フレイアの胸にはエペ・クレールが串刺しになっていた。
「フレイア様あぁ!」
フレイアの背中から突き出たエペ・クレールを見て、ロキが狂気の叫びを上げた。
精神生命体であるフレイアの胸から血は流れなかったが、次第にその姿が薄くなっていた。
「シャミルよ。キャミルよ。そなたらの運命は銀河の運命じゃ。自分達が最善と考える道を進むが良い」
思わずキャミルの側に駆け寄ったシャミルの顔を見つめながら、フレイアは弱々しくもはっきりと告げた。
「フレイア様をお一人にはいたしませんぞ!」
半狂乱になったロキは、弾き飛ばされていた自分の剣を拾うと、自らの腹に突き刺した。
剣を引き抜いたロキは、よろめきながらも、エペ・クレールから崩れ落ちるようにしてひざまづいたフレイアに近づき、後ろから肩を抱いた。
シャミルとキャミルは何もできずに呆然と見つめている間に、フレイアとロキはお互いに見つめながら、その姿を消していった。
バルハラ遺跡の中には、シャミルとキャミルの二人、その精神生命体だけが残った。
「終わったのか?」
「はい。彼らは精神生命体としての存在も消滅しました」
シャミルは、キャミルに向き合い、その目をしっかりと見た。
「早く自分達の体に戻りましょう!」
シャミルとキャミルは、見えていた風景が変わったことで、自分達の肉体に戻ったことを認識した。
シャミルとキャミルの前には、おびただしい数の惑星軍兵士がひざまづいていた。
最前列には、ハウグスポリ少将、レンドル大佐、そしてアリシアが顔を伏せてひざまづいていた。

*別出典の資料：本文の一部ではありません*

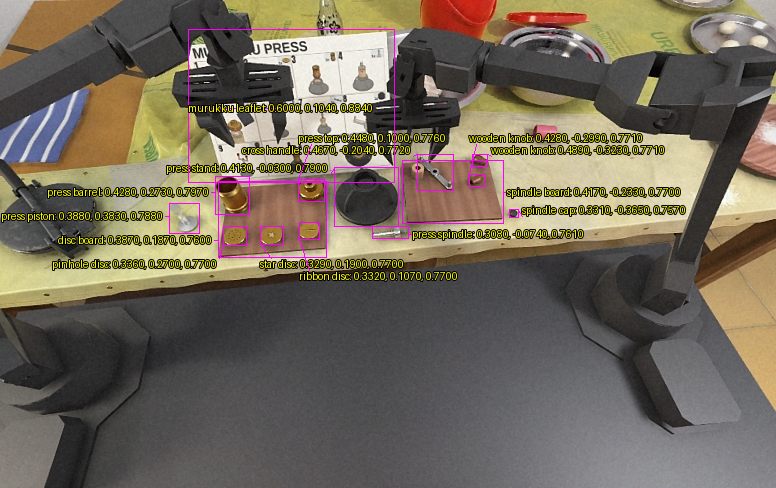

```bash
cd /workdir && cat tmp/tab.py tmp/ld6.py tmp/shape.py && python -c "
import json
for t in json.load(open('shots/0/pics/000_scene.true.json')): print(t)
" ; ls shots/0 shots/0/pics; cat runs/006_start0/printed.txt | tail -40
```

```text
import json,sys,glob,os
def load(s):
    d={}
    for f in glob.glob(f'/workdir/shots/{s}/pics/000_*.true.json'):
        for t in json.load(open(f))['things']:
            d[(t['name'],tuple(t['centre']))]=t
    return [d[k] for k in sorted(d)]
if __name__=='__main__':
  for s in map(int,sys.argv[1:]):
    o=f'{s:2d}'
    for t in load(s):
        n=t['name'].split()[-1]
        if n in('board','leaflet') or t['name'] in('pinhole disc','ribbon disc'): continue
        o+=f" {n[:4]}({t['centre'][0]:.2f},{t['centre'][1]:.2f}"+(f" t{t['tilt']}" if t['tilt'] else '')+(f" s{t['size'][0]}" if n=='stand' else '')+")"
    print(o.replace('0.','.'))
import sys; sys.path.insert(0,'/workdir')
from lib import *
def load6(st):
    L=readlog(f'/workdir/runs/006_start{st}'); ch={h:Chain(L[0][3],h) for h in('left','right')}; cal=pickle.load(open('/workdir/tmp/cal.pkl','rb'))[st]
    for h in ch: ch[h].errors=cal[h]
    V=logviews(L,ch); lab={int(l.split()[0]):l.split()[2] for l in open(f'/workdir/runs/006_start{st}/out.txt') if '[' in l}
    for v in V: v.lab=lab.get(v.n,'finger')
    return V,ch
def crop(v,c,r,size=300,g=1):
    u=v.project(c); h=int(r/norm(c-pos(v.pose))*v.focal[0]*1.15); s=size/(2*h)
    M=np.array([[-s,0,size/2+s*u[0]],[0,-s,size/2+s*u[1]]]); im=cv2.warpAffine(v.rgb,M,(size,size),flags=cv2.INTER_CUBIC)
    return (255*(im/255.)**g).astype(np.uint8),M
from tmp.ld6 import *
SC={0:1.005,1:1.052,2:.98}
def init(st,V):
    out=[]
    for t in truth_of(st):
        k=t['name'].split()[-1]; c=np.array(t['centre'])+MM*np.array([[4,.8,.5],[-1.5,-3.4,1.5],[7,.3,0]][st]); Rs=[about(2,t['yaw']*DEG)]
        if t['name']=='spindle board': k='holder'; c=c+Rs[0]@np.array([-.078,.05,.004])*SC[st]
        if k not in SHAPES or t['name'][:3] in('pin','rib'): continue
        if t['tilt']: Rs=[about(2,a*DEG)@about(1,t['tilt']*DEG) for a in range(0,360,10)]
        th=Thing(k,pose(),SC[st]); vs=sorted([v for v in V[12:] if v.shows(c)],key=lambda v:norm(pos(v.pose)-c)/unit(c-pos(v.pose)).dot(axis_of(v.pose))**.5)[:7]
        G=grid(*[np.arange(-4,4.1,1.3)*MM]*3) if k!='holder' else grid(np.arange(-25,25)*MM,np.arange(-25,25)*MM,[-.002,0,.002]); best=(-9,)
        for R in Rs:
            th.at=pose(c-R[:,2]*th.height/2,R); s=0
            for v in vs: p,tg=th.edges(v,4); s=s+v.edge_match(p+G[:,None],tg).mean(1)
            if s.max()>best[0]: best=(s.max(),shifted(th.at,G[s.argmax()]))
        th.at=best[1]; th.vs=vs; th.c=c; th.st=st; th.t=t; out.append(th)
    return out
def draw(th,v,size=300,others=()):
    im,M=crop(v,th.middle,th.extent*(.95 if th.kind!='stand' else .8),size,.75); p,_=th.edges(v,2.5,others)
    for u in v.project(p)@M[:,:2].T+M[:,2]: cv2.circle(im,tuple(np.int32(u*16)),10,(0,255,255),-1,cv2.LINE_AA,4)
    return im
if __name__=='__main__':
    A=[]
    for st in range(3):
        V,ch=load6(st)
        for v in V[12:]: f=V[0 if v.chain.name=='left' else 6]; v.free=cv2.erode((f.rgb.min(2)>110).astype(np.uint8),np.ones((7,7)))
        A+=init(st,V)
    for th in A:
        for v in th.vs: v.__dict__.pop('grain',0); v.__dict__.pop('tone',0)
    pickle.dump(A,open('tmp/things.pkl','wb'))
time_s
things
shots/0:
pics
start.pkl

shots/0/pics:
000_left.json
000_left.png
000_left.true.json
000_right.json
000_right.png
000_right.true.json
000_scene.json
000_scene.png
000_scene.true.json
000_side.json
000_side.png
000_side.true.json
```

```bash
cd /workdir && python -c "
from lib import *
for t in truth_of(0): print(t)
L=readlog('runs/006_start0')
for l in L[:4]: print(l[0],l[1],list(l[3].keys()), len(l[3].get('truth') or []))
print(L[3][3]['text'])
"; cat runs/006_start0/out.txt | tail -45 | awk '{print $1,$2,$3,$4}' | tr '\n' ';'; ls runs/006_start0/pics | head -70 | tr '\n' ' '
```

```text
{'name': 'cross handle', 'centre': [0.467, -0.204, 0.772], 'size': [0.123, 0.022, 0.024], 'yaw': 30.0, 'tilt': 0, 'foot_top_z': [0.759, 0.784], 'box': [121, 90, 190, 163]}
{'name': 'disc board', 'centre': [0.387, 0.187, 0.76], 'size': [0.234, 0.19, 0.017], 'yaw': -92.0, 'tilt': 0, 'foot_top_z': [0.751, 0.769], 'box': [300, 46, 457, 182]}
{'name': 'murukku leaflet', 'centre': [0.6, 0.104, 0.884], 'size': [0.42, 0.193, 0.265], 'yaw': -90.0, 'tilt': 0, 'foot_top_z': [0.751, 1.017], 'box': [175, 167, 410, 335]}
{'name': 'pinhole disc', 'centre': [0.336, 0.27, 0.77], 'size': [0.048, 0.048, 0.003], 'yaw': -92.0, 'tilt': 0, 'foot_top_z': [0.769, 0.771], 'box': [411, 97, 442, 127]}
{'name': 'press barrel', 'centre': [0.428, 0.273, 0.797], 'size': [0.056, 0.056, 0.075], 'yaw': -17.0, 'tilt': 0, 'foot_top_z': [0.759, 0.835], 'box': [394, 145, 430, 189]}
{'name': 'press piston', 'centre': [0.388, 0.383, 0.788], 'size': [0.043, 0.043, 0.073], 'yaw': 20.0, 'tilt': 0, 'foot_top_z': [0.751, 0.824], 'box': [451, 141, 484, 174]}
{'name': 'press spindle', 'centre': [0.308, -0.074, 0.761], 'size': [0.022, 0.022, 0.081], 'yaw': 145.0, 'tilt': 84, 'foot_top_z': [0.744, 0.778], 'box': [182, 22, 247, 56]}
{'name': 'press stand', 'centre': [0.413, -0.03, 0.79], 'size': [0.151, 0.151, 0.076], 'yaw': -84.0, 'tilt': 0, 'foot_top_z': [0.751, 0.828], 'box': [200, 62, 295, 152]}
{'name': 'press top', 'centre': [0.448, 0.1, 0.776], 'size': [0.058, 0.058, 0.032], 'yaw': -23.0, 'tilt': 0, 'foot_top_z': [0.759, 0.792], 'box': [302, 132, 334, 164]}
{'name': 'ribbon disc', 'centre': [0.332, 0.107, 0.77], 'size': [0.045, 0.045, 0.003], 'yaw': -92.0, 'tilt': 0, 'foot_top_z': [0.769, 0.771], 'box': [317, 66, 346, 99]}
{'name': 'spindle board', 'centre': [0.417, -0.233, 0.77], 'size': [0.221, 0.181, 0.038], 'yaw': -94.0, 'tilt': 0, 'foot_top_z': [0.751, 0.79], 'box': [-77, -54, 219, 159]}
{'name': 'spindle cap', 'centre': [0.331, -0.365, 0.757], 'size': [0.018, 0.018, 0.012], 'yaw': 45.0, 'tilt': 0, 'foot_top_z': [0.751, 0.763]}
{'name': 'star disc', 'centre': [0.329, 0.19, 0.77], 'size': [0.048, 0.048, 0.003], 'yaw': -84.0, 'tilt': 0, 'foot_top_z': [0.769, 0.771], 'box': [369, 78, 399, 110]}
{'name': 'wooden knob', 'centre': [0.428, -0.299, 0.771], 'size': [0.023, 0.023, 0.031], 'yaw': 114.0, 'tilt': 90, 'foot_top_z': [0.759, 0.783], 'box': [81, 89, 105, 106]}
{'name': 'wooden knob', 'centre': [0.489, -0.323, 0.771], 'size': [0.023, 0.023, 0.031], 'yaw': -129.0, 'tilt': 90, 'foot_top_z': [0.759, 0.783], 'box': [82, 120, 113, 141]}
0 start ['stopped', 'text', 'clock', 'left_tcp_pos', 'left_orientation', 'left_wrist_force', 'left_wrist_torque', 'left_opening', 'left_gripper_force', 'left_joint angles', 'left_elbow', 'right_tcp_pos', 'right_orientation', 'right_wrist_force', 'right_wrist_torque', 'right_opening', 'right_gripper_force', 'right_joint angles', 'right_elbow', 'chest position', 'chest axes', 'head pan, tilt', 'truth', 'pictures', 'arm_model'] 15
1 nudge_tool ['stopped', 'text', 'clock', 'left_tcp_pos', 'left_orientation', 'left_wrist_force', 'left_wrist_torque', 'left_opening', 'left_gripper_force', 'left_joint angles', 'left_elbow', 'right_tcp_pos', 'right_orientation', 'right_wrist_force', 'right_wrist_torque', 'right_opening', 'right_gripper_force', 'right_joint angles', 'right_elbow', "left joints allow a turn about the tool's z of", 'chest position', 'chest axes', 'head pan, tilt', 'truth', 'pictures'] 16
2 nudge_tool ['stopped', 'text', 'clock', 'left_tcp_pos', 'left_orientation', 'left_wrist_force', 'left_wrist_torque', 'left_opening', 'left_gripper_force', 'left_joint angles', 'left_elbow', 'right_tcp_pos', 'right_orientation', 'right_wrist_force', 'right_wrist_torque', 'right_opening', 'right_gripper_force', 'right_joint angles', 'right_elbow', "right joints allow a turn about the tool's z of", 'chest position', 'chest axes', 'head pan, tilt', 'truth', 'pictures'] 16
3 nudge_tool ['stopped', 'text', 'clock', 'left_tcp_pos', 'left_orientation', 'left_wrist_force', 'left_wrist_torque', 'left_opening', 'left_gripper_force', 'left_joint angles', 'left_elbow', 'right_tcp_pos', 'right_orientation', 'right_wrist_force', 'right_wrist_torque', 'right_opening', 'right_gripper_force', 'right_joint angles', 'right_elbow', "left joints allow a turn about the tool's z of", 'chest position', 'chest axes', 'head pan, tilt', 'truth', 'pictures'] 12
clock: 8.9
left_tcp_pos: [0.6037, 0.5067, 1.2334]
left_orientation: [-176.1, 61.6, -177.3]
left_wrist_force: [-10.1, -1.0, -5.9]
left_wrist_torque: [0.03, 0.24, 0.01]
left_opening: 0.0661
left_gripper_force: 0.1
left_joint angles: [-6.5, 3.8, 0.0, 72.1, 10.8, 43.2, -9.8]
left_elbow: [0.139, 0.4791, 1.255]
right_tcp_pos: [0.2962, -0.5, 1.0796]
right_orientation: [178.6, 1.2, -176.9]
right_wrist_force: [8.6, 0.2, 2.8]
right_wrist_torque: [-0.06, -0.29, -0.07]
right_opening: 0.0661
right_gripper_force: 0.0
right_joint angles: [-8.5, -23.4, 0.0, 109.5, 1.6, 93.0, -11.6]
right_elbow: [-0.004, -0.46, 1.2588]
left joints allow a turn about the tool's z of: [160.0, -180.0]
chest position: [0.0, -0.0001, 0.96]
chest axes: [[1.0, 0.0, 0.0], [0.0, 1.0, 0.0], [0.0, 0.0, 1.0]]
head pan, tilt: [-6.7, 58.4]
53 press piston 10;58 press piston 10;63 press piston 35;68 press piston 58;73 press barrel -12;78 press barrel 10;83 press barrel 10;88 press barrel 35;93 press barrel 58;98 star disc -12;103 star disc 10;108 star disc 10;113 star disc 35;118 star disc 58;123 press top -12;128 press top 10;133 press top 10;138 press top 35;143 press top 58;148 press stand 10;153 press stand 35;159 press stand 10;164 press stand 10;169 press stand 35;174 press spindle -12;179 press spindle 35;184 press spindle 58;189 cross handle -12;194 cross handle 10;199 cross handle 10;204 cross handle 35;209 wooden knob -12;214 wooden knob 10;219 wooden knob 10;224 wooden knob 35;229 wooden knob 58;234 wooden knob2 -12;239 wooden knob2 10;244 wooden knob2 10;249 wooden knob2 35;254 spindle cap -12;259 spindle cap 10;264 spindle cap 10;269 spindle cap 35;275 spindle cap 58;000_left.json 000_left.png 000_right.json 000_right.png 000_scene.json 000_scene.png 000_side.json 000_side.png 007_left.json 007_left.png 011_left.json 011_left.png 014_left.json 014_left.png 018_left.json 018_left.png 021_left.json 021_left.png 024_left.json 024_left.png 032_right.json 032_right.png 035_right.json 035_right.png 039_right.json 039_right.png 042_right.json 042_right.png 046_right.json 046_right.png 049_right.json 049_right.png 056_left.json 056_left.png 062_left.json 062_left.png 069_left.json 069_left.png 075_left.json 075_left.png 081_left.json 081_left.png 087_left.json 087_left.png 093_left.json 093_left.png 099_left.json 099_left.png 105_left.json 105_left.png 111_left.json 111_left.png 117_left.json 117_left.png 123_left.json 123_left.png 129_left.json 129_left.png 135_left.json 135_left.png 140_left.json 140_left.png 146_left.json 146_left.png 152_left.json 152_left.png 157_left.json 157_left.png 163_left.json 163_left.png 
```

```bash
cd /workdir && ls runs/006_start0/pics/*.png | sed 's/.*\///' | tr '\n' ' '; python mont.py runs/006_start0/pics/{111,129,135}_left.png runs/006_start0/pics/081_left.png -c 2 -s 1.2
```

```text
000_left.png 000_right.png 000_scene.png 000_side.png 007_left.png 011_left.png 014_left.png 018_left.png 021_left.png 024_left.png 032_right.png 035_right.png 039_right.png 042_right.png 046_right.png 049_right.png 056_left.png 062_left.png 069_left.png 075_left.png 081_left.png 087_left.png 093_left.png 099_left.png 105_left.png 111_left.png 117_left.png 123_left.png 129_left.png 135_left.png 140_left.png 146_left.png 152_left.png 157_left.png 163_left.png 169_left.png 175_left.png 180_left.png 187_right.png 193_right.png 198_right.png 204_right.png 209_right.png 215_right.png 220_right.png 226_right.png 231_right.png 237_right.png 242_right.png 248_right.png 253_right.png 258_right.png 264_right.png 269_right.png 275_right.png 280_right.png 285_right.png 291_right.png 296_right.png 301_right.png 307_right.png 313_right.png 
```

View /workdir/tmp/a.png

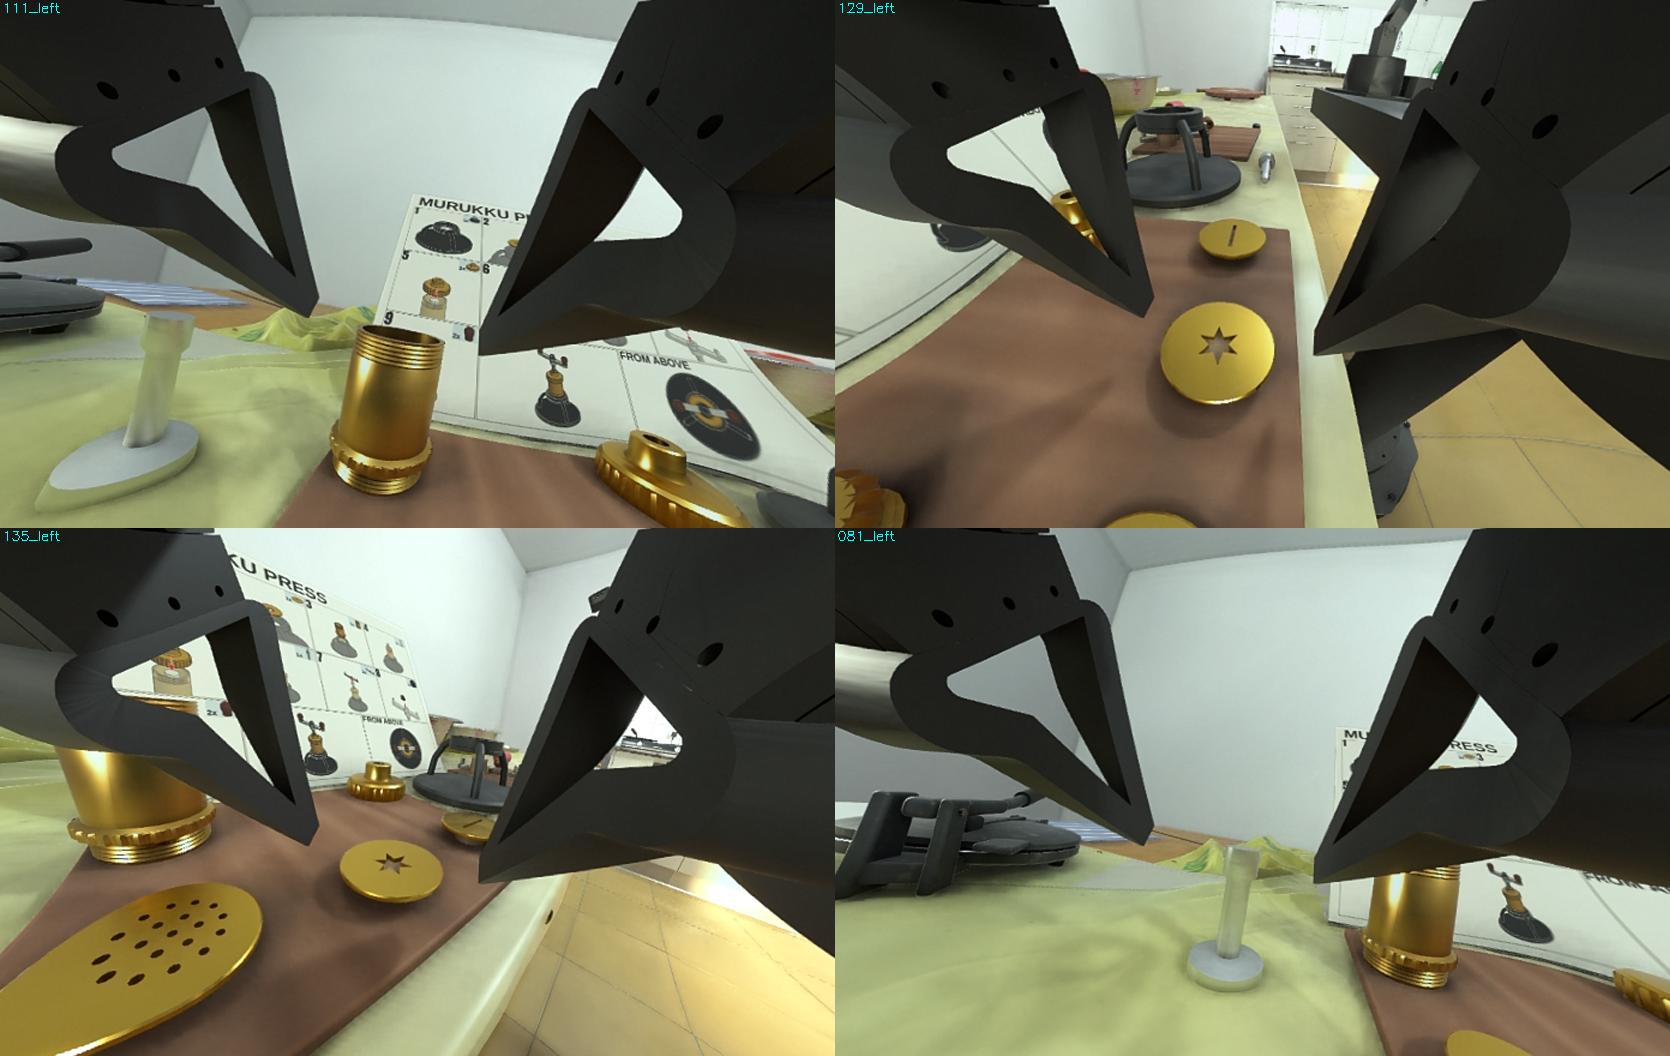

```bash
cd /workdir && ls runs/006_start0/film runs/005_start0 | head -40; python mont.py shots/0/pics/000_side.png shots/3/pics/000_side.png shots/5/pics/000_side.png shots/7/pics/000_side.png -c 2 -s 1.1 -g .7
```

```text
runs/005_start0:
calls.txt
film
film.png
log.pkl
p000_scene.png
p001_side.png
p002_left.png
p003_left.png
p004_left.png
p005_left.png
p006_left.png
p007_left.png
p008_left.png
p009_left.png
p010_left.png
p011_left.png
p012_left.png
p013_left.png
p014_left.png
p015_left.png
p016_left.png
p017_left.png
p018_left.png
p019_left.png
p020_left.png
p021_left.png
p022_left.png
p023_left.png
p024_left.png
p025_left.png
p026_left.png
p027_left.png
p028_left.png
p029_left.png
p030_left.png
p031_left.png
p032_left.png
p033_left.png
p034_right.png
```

シャミルとキャミルは、すぐに自分達が置かれている状況を理解した。
「皆さん、頭を上げてください」
シャミルの声で全員が頭を上げてシャミルを見た。
「戻られたのか?」
最初に気づいたのはレンドル大佐であった。
フレイアに乗っ取られてからは一言も話さなかったシャミルが話したことで気づいたのであろう。
「はい。私はシャミル・パレ・クルスです」
「同じく、キャミル・パレ・クルスです」
キャミルもシャミルの横に並んで言った。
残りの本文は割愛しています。